すみれはそういうと淋しそうに目を伏せた。

「すみれ……?」

「私、黒鬼会との戦闘でレニはずいぶん私たち花組に溶け込んでくれたと思っておりましたの。でも…少尉…いえ中尉が日本を発ってから、まるでここに来た頃に戻ってしまったようなんですの。中庭で何度かフントと一緒のところは見かけたんですけど、私たちの姿を見ると逃げるようにしてまた自室に閉じこもってしまいますの…。」

「そうだったの…」

「ええ。唯一アイリスと一緒の時は少し打ち解けた表情を見せてくれていたのですが、それも最近ではあまり見ることが少なくなってしまいましたわ。マリアさんは忙しくされているので、私たちでなんとかしてあげたいと思っておりましたけど…」

「ありがとう。すみれ。私を気遣ってくれていたのね。」

「いえ…そんな……そういう訳ではないんですのよ。ただ、せっかく同じ花組の仲間なのに…と思っただけですの。」

「ええ、わかってるわ。私ね、今日から一週間長官にお休みをいただいたの。いい機会だわ。レニと少し話しみるわ。」

「お願いしますわ、マリアさん。」

自信家のすみれがこんな風な顔をマリアに見せるのは初めてのことだった。それも仲間のことで…。マリアはとにかくレニに会ってみようと、お茶の礼を言うと席を立った。

 

 

レニの部屋に向かうマリアの足は重かった。すみれにはああいったものの、実際にレニが自分の話をきいてくれるのだろうか。はっきり言って自信はなかった。マリアにはサロンからレニの部屋までがとんでもなく遠い距離に感じられていた。

「おっ、マリアじゃねえか。」

「カンナ。」

午前中の鍛練を終えて汗を流してきたのか、タオルでゴシゴシと髪の滴をぬぐいながらカンナが階段を上がってきたところだった。

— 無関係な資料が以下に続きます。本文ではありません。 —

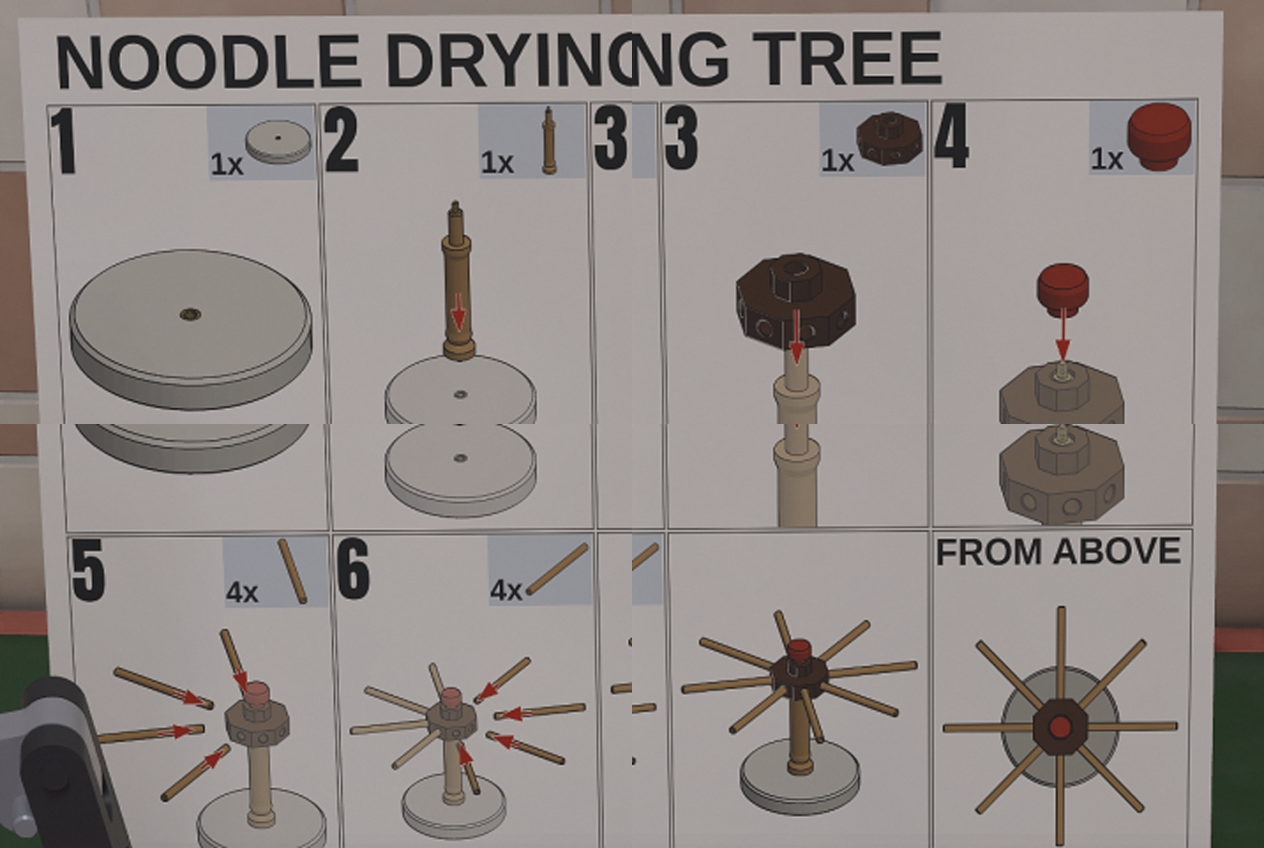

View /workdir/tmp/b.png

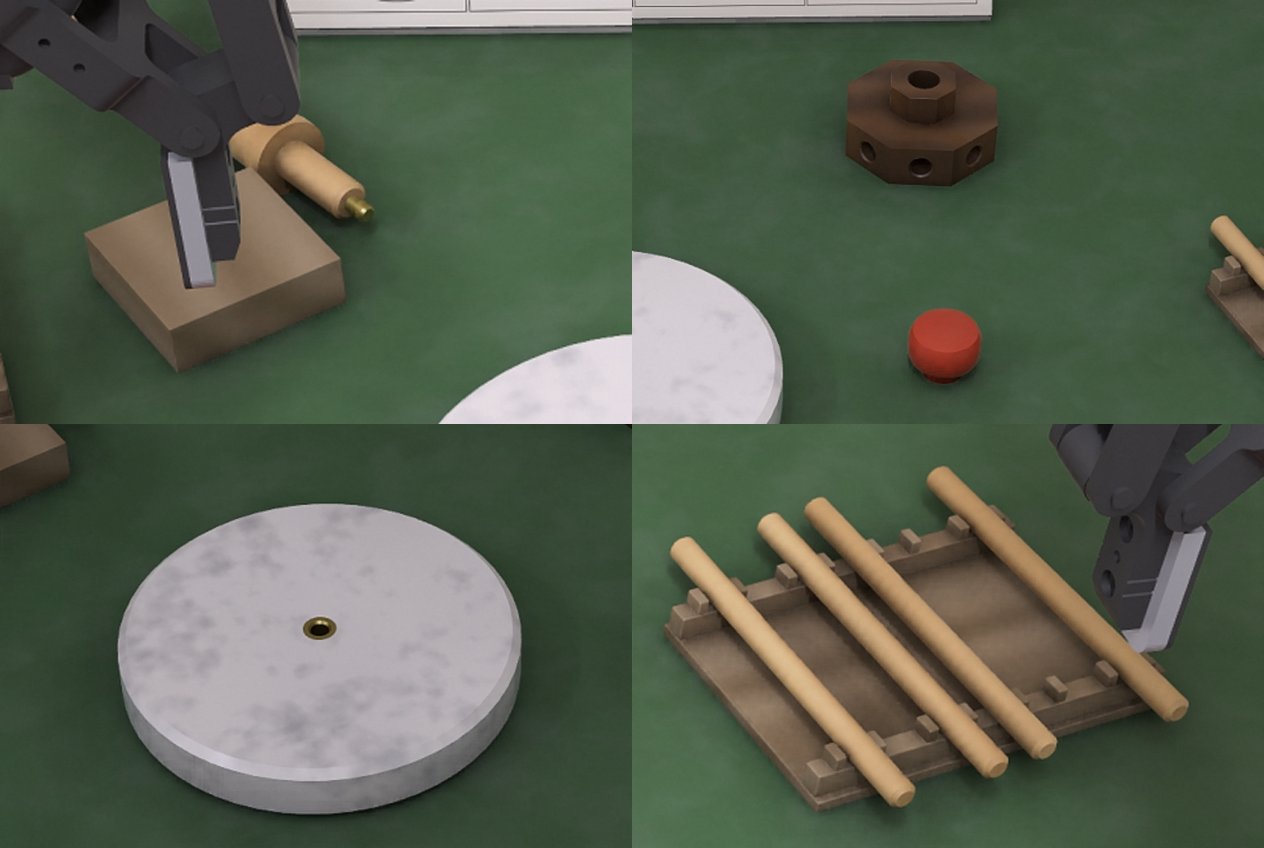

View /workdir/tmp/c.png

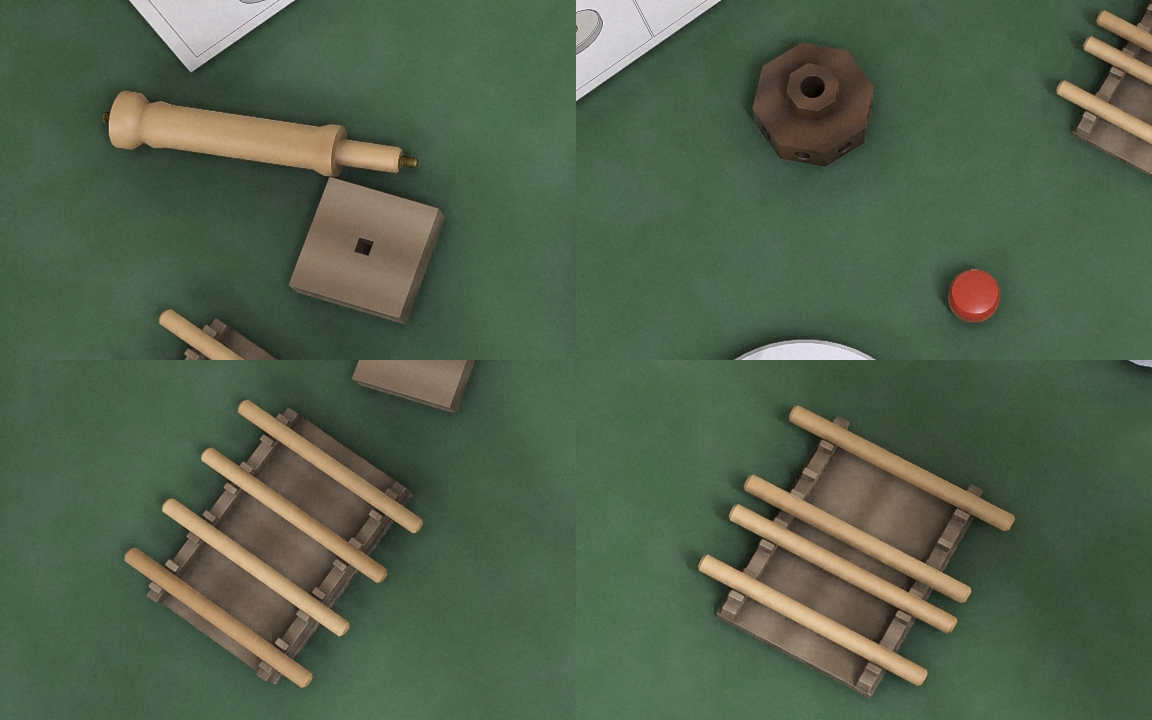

「おめえ、今日から休暇なんだろ、なーに辛気臭ぇ顔してるんだよ。どうかしたのか?」

「いいえ、別にそういうわけじゃないんだけど…ちょっと気になることがあって…」

言いよどみながらマリアはレニの部屋の方へチラリと視線をやった。カンナはそれを見逃さなかった。

「チェッ、すみれの奴だな…まったくおしゃべりめ…」

忌々しそうにカンナは小さく舌打ちした。

「違うのよカンナ。私が聞いたの。レニのことは私も気にかかっていたから。」

「まあ…な…とりあえずあたいの部屋に来ないか?ここでしゃべっててもしかたないしさ。」

「ええ。そうね。」

確かにここではいつレニが部屋から出て来るかわからないし、廊下でしゃべっていたのではレニに聞こえてしまう恐れもある。とりあえずカンナの部屋で話をすることにした。

 

 

「で、どこまで聞いたんだ?」

カンナはマリアを椅子に座らせると自分は畳んだ布団の上に腰掛けた。

「レニがほとんど部屋に閉じこもってるって…アイリスが誘っても最近はあまり出てこないし、たまに部屋を出ていても誰かに会うとすぐに部屋に逃げ帰ってしまうって…」

「うん…そうなんだよ。なんかさぁ、ここに来た頃に戻っちまったみたいに…」

「……レニはもう大丈夫だと思っていたけど…甘かったかしら…」

「でもさ…」

「でも?」

「なんかわかんないけど…確かに初めの頃のレニとは似てるんだけど…ちょっとそれとも違うかな…って思うんだ。」

「どういうこと?」

「なんていったらいいんだろうなぁ…昔のレニって閉じこもるっていうか単にあいたいちに興味がないって感じだったじゃねぇか。」

「ええ、確かに。…レニが育った特殊な環境を考えれば、仲間とかそういう概念はあまりなかったみたいだし。」

「でもさぁ、今はその…なんていったらいいのかなぁ…今のレニみてるとさぁ、昔のマリア思い出すんだよ。」

「え? …昔の私?」

カンナの言葉に思わずマリアは声をあげた。

「ああ。はじめてここで会った頃のお前にさ。」

「そうかしら…」

「ああ。まあ、マリアの方がいくらかましだったけどさ。」

そういうとカンナは豪快に笑った。

「なんか、ひどい言い方ねぇ」

「怒るなよ。なんて言ったらいいのか…あたい、うまくいいえないけどさぁ。なんか傷つかないように自分の殻に篭ってるっていうのかなぁ…」

「…そうね……確かにそうだったわね…」

マリアが呟くようにいうと、カンナは微笑んだ。

「まあ、あたいも人のことは言えねぇけどさ。あの頃は親父の敵を討つために強くなることしか考えてなかったさ……あやめさんに誘われて花組にきて、みんなと出会って…隊長にあって…あたいもマリアも少しずつ変わってきたんだ。大丈夫、レニだってちゃんと自分でみつけられるさ。本当に大切なものを。」

帝都の人々の笑顔、花組みんなの笑顔、そして大神少尉の笑顔……そんないろいろなものにふれて私たち花組全員成長してきたのだ。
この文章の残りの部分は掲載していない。